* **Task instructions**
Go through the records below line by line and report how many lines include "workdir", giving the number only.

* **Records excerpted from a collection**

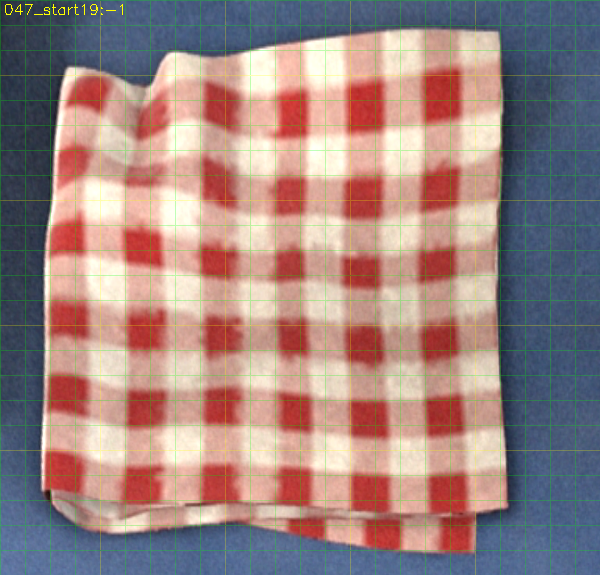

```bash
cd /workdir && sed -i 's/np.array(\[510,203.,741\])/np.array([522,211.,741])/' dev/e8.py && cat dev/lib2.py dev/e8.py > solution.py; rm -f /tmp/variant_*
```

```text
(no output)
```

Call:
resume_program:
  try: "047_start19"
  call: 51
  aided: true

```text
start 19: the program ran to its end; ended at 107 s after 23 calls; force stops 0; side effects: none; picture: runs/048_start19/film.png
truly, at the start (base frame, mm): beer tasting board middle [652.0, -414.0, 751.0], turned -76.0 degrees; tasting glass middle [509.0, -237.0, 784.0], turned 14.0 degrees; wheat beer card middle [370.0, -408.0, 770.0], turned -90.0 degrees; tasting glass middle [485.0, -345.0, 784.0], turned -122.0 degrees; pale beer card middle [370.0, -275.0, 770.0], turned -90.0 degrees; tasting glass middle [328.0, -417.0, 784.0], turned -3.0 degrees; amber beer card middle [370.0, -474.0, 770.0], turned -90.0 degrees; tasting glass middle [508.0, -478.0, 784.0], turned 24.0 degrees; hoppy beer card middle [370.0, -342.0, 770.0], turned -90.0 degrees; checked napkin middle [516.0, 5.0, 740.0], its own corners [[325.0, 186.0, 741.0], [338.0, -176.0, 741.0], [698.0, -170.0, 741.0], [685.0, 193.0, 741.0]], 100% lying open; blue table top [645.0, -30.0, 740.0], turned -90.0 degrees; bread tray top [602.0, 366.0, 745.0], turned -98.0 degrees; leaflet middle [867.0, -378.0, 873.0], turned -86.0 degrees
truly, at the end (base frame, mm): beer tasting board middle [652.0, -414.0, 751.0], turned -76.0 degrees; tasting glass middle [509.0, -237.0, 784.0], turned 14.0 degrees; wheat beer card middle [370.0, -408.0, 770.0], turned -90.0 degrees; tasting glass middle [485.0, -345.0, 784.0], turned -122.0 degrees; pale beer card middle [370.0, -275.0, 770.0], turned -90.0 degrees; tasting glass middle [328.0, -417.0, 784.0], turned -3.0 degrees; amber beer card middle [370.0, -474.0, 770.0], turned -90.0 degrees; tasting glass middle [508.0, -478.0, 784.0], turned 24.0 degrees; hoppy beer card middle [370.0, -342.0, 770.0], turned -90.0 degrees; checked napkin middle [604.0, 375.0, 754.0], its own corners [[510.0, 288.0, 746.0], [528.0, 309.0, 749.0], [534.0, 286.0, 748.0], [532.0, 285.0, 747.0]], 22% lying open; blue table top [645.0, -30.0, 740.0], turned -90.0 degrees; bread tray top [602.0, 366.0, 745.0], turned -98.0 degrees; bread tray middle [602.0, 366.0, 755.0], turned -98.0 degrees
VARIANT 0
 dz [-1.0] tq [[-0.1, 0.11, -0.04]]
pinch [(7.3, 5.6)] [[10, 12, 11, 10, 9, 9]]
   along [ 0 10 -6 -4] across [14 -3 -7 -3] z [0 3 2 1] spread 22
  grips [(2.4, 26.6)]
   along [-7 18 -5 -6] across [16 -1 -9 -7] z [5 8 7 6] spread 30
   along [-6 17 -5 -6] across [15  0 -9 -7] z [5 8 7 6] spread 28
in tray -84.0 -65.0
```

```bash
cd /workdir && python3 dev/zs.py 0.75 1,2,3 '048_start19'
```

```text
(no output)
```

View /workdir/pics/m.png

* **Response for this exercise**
3